28 Apr 2010 Властелины воздуха

Но иногда случается при этом досадная оплошность: стриж может «споткнуться» о незамеченное препятствие, о мелкую волну и очутиться в воде. А вода не земля, с нее стрижу не подняться. Считают, что стриж, упавший на землю, обречен. Вовсе нет. На земле у него достаточно шансов, чтобы спастись: может доползти до какого-нибудь камня, кочки, стены и с них взлететь. Может, ударив с силой обоими крыльями о землю, подбросить себя на десяток сантиметров, а следующим взмахом уже уйти в полет. А с воды, если никто не спасет, самому не подняться.

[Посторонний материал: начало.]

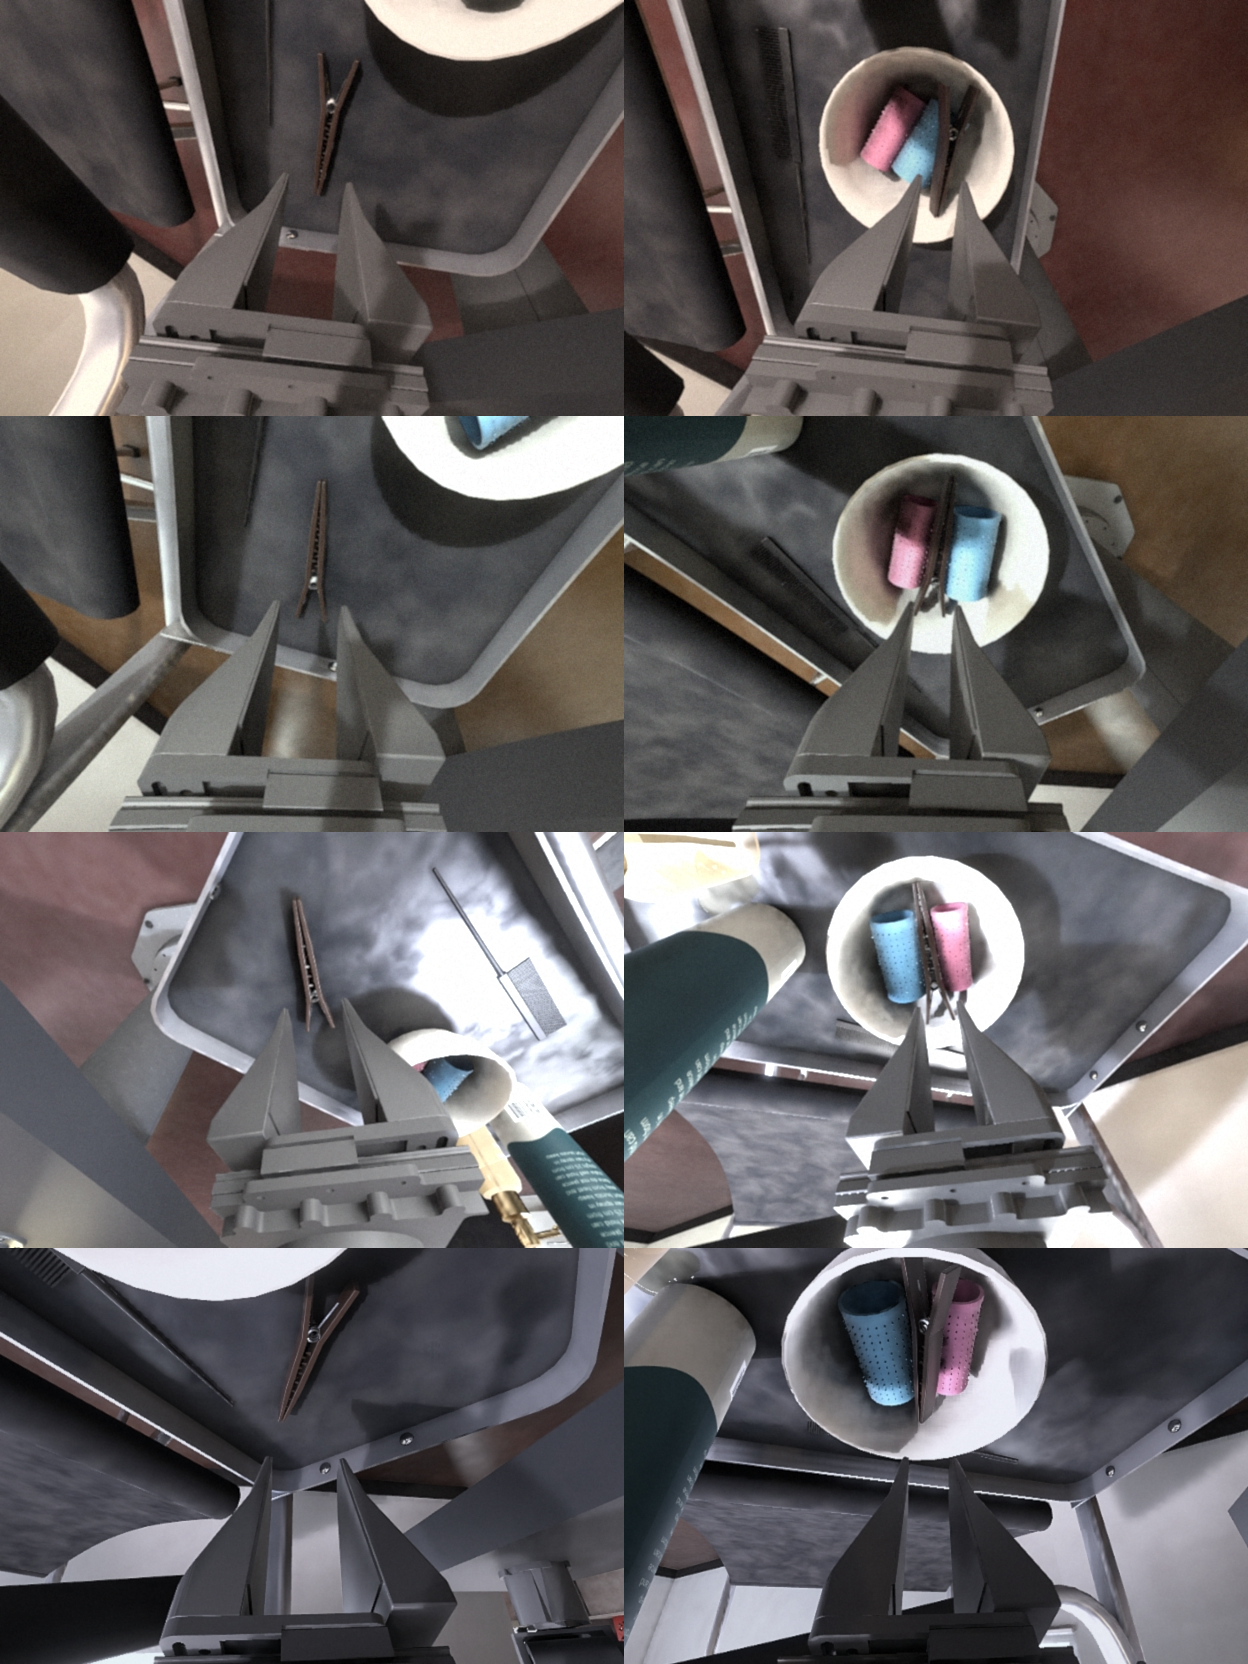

Стриж не только сильный, неутомимый летун. Он еще и необыкновенно крепок на удар. Многие из тех столкновений, которые стоили бы жизни дрозду или пеночке, для стрижа завершаются благополучно. Были бы целы крылья, потому что даже пустяковый перелом одной косточки для него смерть: не может стриж жить без полета.

Даже после сокрушительного лобового удара о жесткую преграду ему, как боксеру после хорошего нокаута, удается прийти в себя и снова подняться в небо. Я трижды подбирал упавших стрижей, которые после удара о провод или оконное стекло едва подавали признаки жизни. И каждый из них, немного отлежавшись, снова улетал к своим.

«Гибель» одной птицы я увидел из окна троллейбуса: стриж камнем упал на тротуар, ударившись, наверное, о провод. Пока я дошел от остановки до места падения, на асфальте ничего не было: ни самого погибшего, ни единого его перышка. Собрав остатки сил, стриж, не замеченный прохожими, смог доползти до ствола липы и вскарабкаться сантиметров на двадцать, прижавшись к шершавой коре. Закрыв глаза, он повис, словно бы и неживой.

В руках не трепыхался, не царапался, даже глаз не открыл и пролежал, не меняя позы, на подоконнике до утра следующего дня, то есть часов десять. Я считал, что шансов на то, что он выживет, нет: удар на хорошей скорости о туго натянутый многожильный провод, удар об асфальт метров с двенадцати. Невесомый однодневный утенок-одуванчик выдержал бы в своей пуховой защите и три подобных удара, но тонкое оперение стрижа не могло смягчить ни первый, ни второй.

Не было смысла кормить птицу насильно, да и не хотелось добавлять страданий умиравшему. Но пока была жива, ее можно было показать студентам: как-никак – стриж, а не какой-то воробей или голубь, которых можно разглядеть до перышка на любой остановке. Положил я бедолагу в футляр от большого бинокля, а он лишь глаза приоткрыл немного.

Экскурсия в тот день была на песчаный пустырь, начинавшийся прямо у последней автобусной остановки и еще не занятый строительством. Этакий маленький заповедничек. Над пустырем висел цветочно-медовый дух: цвел качим — перекати-поле. И словно крылатые косари (кое-где на Верхней Волге стрижей и называют косарями) носились над зарослями качима на бреющем полете десятки черных птиц. Интересная эта трава, метровый куст-шар, лежит на голом песке, словно сгусток сизоватого дыма.

Неисчислимое количество крошечных беловатых цветочков днем и ночью источает медовый аромат. И весь день носятся в том аромате стрижи, словно не могут всласть надышаться им. За душистым нектаром летит на качим множество мелких насекомых, а на этих сладкоежек уже охотятся стрижи, зная и помня, где и когда зацветает эта трава.